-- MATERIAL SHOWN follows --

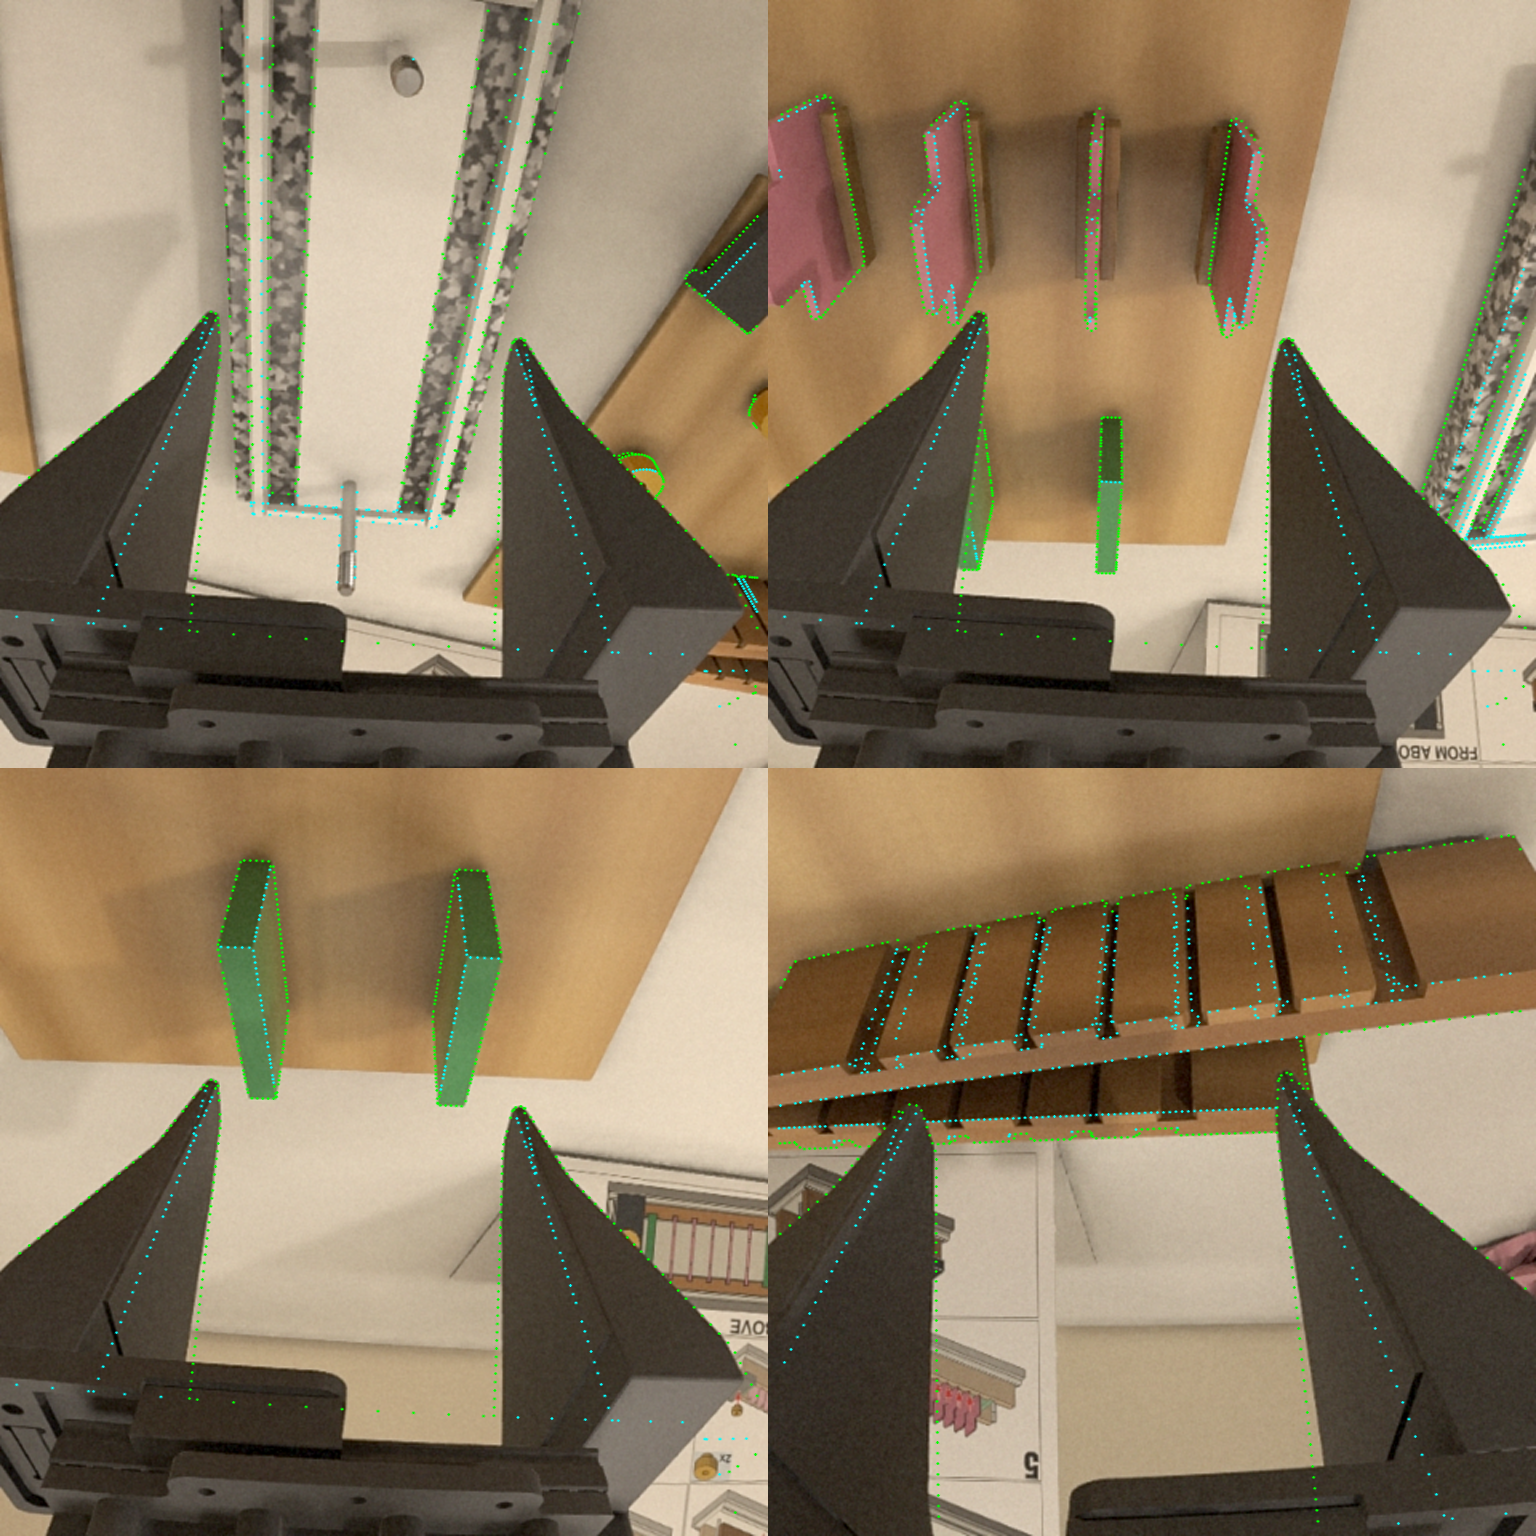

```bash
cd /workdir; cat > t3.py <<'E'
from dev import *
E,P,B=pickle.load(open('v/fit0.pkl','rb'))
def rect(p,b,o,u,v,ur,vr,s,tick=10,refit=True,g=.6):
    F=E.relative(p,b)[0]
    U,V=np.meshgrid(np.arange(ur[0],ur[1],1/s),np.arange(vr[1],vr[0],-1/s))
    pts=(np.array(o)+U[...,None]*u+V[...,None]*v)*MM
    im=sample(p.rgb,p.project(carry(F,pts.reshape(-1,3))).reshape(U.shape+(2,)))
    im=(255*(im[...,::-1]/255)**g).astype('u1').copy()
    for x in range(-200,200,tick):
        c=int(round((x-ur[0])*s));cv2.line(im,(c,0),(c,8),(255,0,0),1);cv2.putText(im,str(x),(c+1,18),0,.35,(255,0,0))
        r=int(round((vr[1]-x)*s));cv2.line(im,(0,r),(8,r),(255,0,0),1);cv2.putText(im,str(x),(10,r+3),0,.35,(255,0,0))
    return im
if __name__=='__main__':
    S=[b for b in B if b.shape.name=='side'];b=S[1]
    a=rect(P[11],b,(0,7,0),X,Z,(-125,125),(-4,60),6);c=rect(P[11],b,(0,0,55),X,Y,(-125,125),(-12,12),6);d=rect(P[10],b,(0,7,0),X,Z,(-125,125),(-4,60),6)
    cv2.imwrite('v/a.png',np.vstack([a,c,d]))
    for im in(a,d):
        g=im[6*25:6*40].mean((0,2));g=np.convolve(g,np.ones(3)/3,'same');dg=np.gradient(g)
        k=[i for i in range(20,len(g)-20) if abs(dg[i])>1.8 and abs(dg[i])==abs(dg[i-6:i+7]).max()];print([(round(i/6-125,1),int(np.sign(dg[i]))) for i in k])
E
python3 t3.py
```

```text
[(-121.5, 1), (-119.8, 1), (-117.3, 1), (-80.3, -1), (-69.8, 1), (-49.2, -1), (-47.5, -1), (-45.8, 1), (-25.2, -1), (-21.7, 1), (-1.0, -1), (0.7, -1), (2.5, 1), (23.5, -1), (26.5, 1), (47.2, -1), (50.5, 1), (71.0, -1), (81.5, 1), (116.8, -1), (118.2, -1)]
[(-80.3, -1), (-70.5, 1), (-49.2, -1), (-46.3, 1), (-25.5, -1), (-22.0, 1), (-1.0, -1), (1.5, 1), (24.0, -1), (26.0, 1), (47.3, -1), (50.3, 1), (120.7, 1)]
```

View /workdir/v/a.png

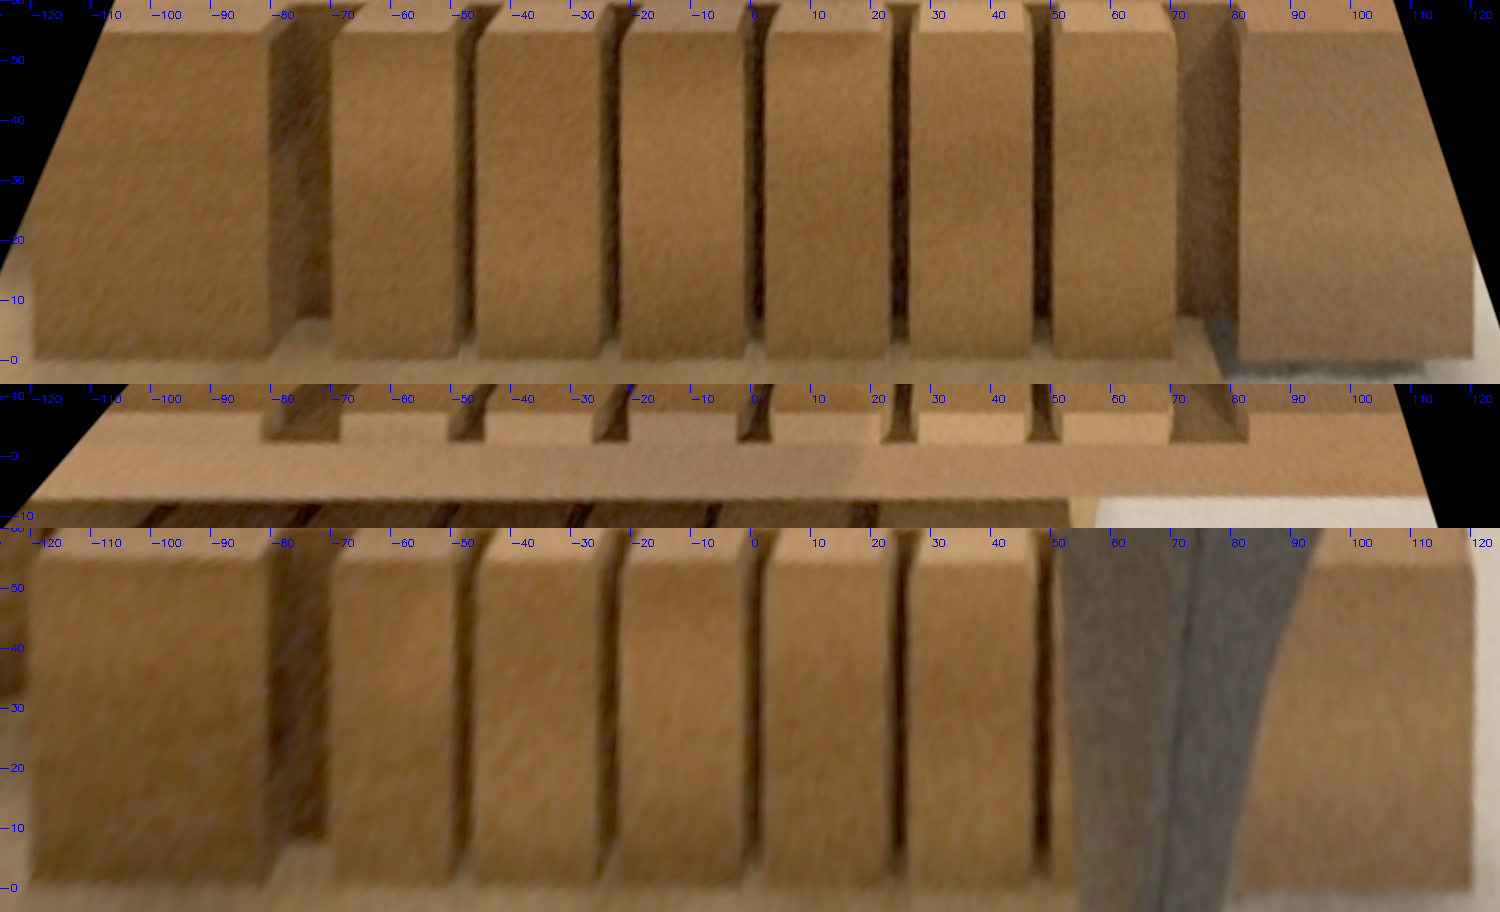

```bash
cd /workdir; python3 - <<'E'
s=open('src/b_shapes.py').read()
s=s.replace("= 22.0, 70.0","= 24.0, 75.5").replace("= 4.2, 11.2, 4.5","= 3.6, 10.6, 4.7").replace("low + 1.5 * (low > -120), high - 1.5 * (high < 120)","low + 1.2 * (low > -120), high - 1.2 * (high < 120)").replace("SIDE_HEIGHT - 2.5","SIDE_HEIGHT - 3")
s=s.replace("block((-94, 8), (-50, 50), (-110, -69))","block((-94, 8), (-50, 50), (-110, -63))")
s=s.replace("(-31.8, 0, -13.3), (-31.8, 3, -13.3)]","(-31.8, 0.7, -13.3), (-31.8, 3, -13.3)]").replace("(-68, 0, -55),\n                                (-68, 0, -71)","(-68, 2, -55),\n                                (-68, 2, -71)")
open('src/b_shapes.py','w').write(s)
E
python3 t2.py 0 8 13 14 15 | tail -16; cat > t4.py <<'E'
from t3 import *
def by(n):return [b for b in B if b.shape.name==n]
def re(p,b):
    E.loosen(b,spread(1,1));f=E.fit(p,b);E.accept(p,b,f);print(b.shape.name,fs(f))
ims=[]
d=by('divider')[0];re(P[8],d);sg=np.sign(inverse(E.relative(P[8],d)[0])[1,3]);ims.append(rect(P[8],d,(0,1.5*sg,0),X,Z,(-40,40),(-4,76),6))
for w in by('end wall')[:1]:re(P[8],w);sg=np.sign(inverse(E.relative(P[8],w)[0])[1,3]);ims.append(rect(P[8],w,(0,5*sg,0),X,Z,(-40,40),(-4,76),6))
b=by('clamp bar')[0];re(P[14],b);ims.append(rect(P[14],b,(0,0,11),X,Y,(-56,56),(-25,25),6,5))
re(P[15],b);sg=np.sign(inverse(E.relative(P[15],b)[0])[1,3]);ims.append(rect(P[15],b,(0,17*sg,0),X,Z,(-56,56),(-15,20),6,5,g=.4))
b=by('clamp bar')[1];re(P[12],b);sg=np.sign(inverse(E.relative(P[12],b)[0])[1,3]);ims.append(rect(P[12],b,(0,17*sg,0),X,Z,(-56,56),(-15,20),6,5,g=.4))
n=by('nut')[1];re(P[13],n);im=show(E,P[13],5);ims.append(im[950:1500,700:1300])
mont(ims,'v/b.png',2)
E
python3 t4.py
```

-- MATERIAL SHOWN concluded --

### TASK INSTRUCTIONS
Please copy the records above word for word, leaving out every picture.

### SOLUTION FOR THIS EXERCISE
```bash
cd /workdir; cat > t3.py <<'E'
from dev import *
E,P,B=pickle.load(open('v/fit0.pkl','rb'))
def rect(p,b,o,u,v,ur,vr,s,tick=10,refit=True,g=.6):
    F=E.relative(p,b)[0]
    U,V=np.meshgrid(np.arange(ur[0],ur[1],1/s),np.arange(vr[1],vr[0],-1/s))
    pts=(np.array(o)+U[...,None]*u+V[...,None]*v)*MM
    im=sample(p.rgb,p.project(carry(F,pts.reshape(-1,3))).reshape(U.shape+(2,)))
    im=(255*(im[...,::-1]/255)**g).astype('u1').copy()
    for x in range(-200,200,tick):
        c=int(round((x-ur[0])*s));cv2.line(im,(c,0),(c,8),(255,0,0),1);cv2.putText(im,str(x),(c+1,18),0,.35,(255,0,0))
        r=int(round((vr[1]-x)*s));cv2.line(im,(0,r),(8,r),(255,0,0),1);cv2.putText(im,str(x),(10,r+3),0,.35,(255,0,0))
    return im
if __name__=='__main__':
    S=[b for b in B if b.shape.name=='side'];b=S[1]
    a=rect(P[11],b,(0,7,0),X,Z,(-125,125),(-4,60),6);c=rect(P[11],b,(0,0,55),X,Y,(-125,125),(-12,12),6);d=rect(P[10],b,(0,7,0),X,Z,(-125,125),(-4,60),6)
    cv2.imwrite('v/a.png',np.vstack([a,c,d]))
    for im in(a,d):
        g=im[6*25:6*40].mean((0,2));g=np.convolve(g,np.ones(3)/3,'same');dg=np.gradient(g)
        k=[i for i in range(20,len(g)-20) if abs(dg[i])>1.8 and abs(dg[i])==abs(dg[i-6:i+7]).max()];print([(round(i/6-125,1),int(np.sign(dg[i]))) for i in k])
E
python3 t3.py
```

```text
[(-121.5, 1), (-119.8, 1), (-117.3, 1), (-80.3, -1), (-69.8, 1), (-49.2, -1), (-47.5, -1), (-45.8, 1), (-25.2, -1), (-21.7, 1), (-1.0, -1), (0.7, -1), (2.5, 1), (23.5, -1), (26.5, 1), (47.2, -1), (50.5, 1), (71.0, -1), (81.5, 1), (116.8, -1), (118.2, -1)]
[(-80.3, -1), (-70.5, 1), (-49.2, -1), (-46.3, 1), (-25.5, -1), (-22.0, 1), (-1.0, -1), (1.5, 1), (24.0, -1), (26.0, 1), (47.3, -1), (50.3, 1), (120.7, 1)]
```

View /workdir/v/a.png


```bash
cd /workdir; python3 - <<'E'
s=open('src/b_shapes.py').read()
s=s.replace("= 22.0, 70.0","= 24.0, 75.5").replace("= 4.2, 11.2, 4.5","= 3.6, 10.6, 4.7").replace("low + 1.5 * (low > -120), high - 1.5 * (high < 120)","low + 1.2 * (low > -120), high - 1.2 * (high < 120)").replace("SIDE_HEIGHT - 2.5","SIDE_HEIGHT - 3")
s=s.replace("block((-94, 8), (-50, 50), (-110, -69))","block((-94, 8), (-50, 50), (-110, -63))")
s=s.replace("(-31.8, 0, -13.3), (-31.8, 3, -13.3)]","(-31.8, 0.7, -13.3), (-31.8, 3, -13.3)]").replace("(-68, 0, -55),\n                                (-68, 0, -71)","(-68, 2, -55),\n                                (-68, 2, -71)")
open('src/b_shapes.py','w').write(s)
E
python3 t2.py 0 8 13 14 15 | tail -16; cat > t4.py <<'E'
from t3 import *
def by(n):return [b for b in B if b.shape.name==n]
def re(p,b):
    E.loosen(b,spread(1,1));f=E.fit(p,b);E.accept(p,b,f);print(b.shape.name,fs(f))
ims=[]
d=by('divider')[0];re(P[8],d);sg=np.sign(inverse(E.relative(P[8],d)[0])[1,3]);ims.append(rect(P[8],d,(0,1.5*sg,0),X,Z,(-40,40),(-4,76),6))
for w in by('end wall')[:1]:re(P[8],w);sg=np.sign(inverse(E.relative(P[8],w)[0])[1,3]);ims.append(rect(P[8],w,(0,5*sg,0),X,Z,(-40,40),(-4,76),6))
b=by('clamp bar')[0];re(P[14],b);ims.append(rect(P[14],b,(0,0,11),X,Y,(-56,56),(-25,25),6,5))
re(P[15],b);sg=np.sign(inverse(E.relative(P[15],b)[0])[1,3]);ims.append(rect(P[15],b,(0,17*sg,0),X,Z,(-56,56),(-15,20),6,5,g=.4))
b=by('clamp bar')[1];re(P[12],b);sg=np.sign(inverse(E.relative(P[12],b)[0])[1,3]);ims.append(rect(P[12],b,(0,17*sg,0),X,Z,(-56,56),(-15,20),6,5,g=.4))
n=by('nut')[1];re(P[13],n);im=show(E,P[13],5);ims.append(im[950:1500,700:1300])
mont(ims,'v/b.png',2)
E
python3 t4.py
```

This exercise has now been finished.